Designing a new website usually starts the same way: style tiles, digital branding exploration, a few early concepts, a messy Figma file full of layout ideas, and a lot of conversations about how those ideas will eventually become a real website.
At Unrelated, we’ve built a lot of WordPress sites over the years. And while design tools such as Figma are fantastic for exploration, there’s traditionally a gap between designing a layout and building it in WordPress.
To solve that gap, we built a small tool.
Our new Figma plugin helps us translate design layouts directly into WordPress-ready patterns and parts—dramatically speeding up the early phases of a project while keeping design and development aligned from the start.
Instead of recreating layouts by hand, we can generate structured WordPress layouts directly from our design file that leverage our suite of tools.
Let’s walk through how it works.
Turning Brand Guidelines Into Usable Context
Every project starts with a brand.
Most organizations we work with have some form of brand documentation—things like typography rules, color palettes, spacing systems, or layout principles. These guides are essential, but they’re often written for humans, not software.
To bridge that gap, we built an ingestion step powered by AI.
We upload a brand guideline document and use an AI tool to analyze it and extract structured information like:
- Brand colors
- Typography scales
- Spacing systems
- Grid structure
- Component patterns
The result is a simple JSON file that our plugin can understand.

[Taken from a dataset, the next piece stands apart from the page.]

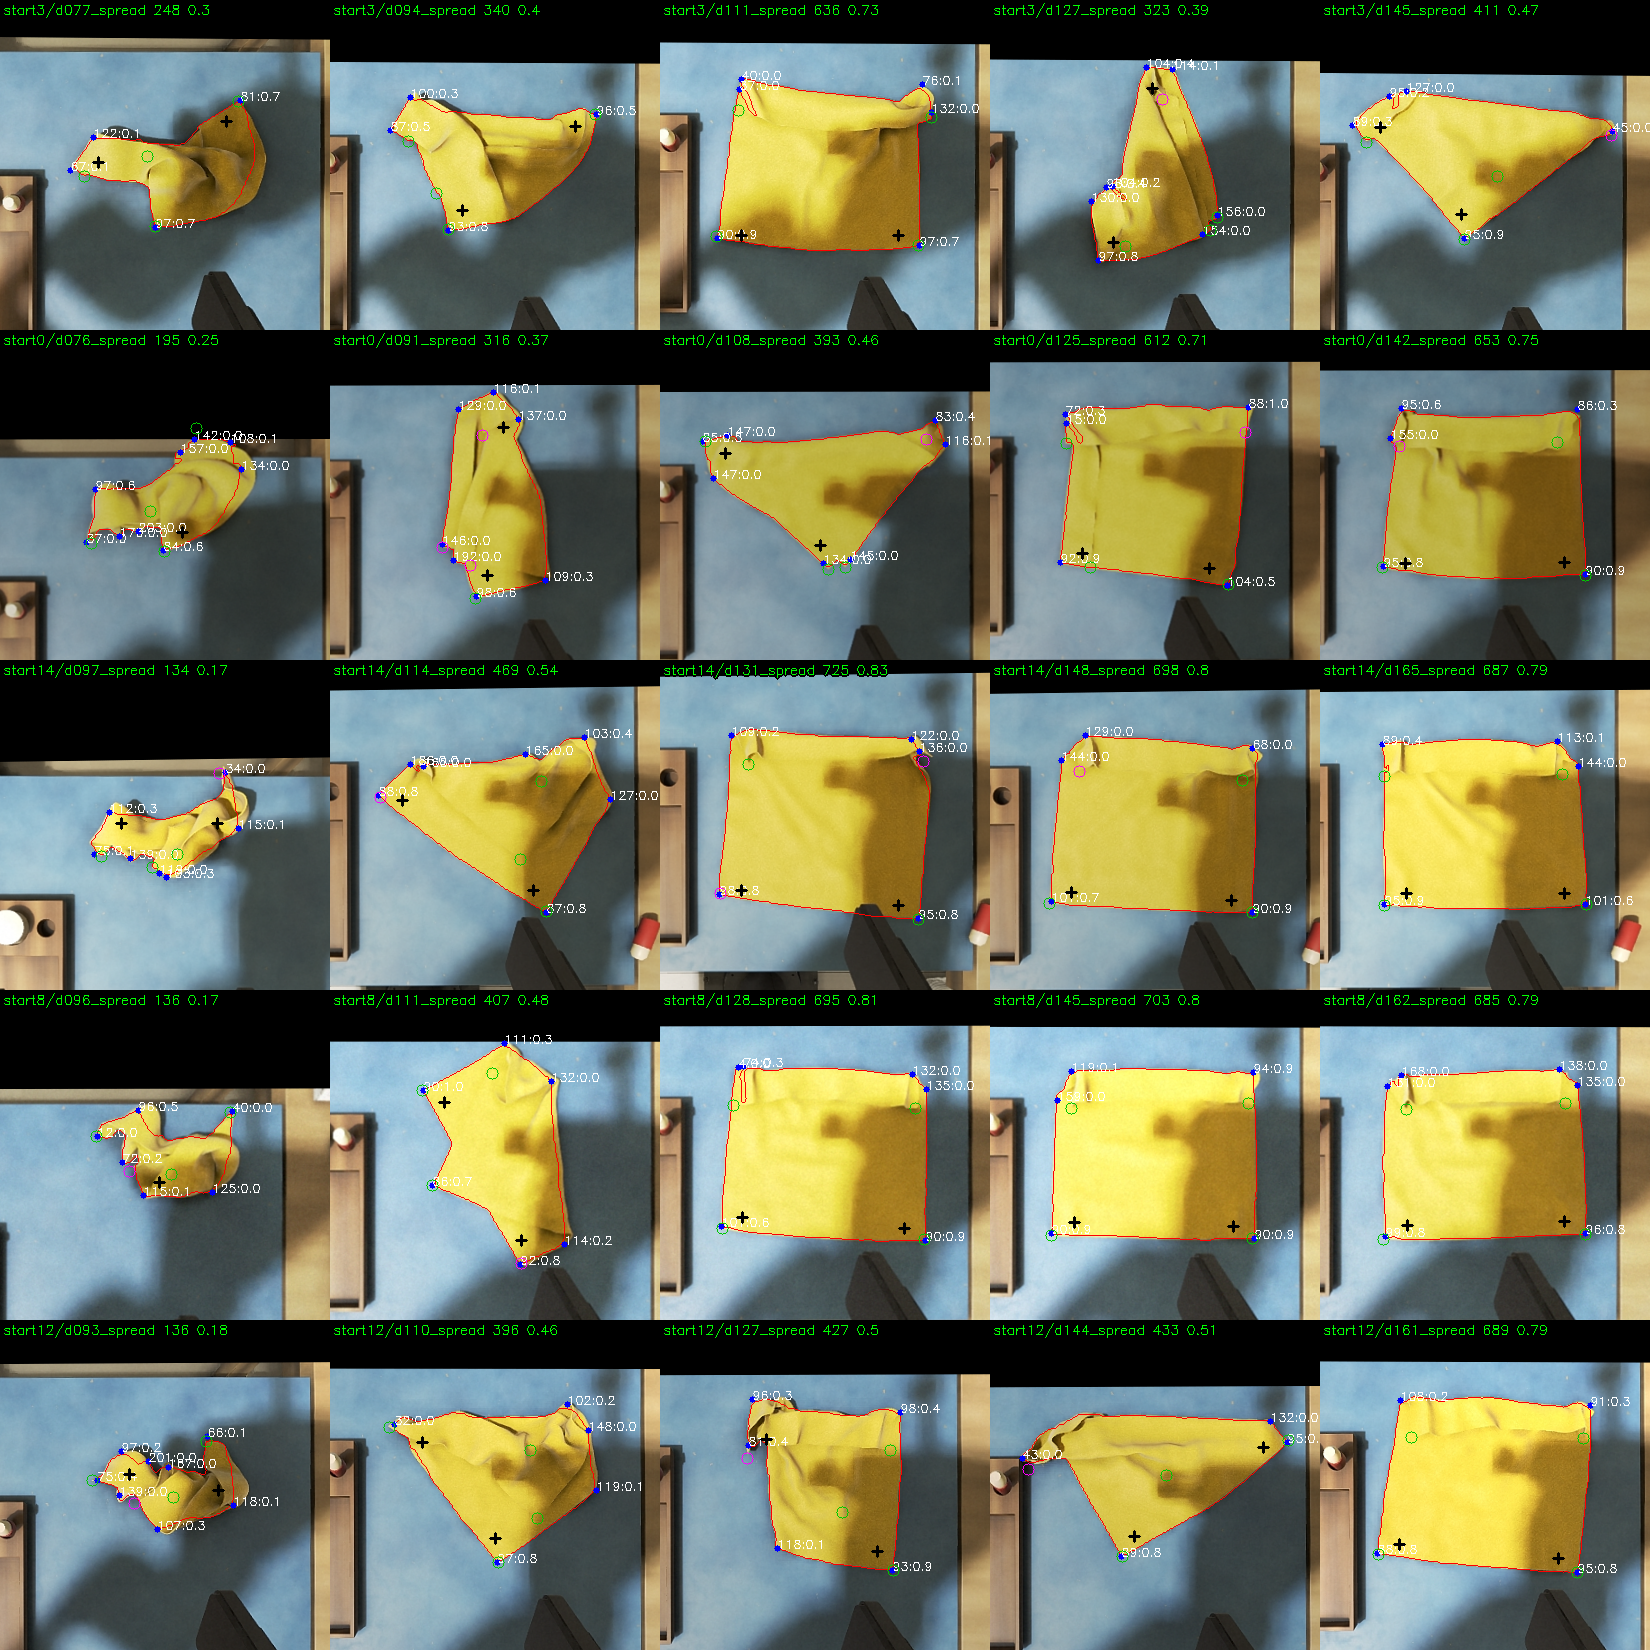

Think of it like turning a PDF brand guide into a design assistant that helps enforce consistency automatically inside Figma.
Once loaded into the plugin, that structured data becomes the context our layouts are built from.
Designing With WordPress Blocks in Mind
With brand context loaded, the next step happens directly inside Figma.
When creating layouts, we name layers based on WordPress block types and attributes in formed directly from Amplify-exclusive blocks. For example:
- A hero section might map to a Group block
- A call-to-action might become a Buttons block
- Content areas map to Paragraph or Heading blocks
This might sound technical, but in practice it’s very simple.
Designers are essentially labeling parts of a layout so the plugin knows how each piece should behave once it’s ready to export to WordPress.
Instead of thinking purely in visual layers, the design file becomes a structured representation of the website’s building blocks.
This small shift unlocks a huge amount of efficiency later.
Exporting Layouts as WordPress Patterns
Once a layout is ready, the plugin does the heavy lifting.
It reads the layer names and the brand context JSON, then generates a block-based layout that matches the design.
The output is a clean block pattern that can be dropped directly into the WordPress code editor.
When pasted into WordPress, the layout appears as a fully structured block composition that editors can modify just like any other WordPress content.
What makes this powerful is that the visual structure and intended behavior are preserved:
- Headings remain editable headings
- Images remain image blocks
- Buttons remain functional buttons
- Layout containers keep their spacing and hierarchy
Instead of rebuilding a design from scratch, we’re starting from something that already understands how WordPress works.
Faster From Idea to Implementation
Individually, each part of this process is small.
But together, they create a much faster path from design to implementation.
What used to take multiple steps can now happen almost instantly.
Ultimately, it means we can move more quickly from concept to working website while maintaining the flexibility that WordPress is known for.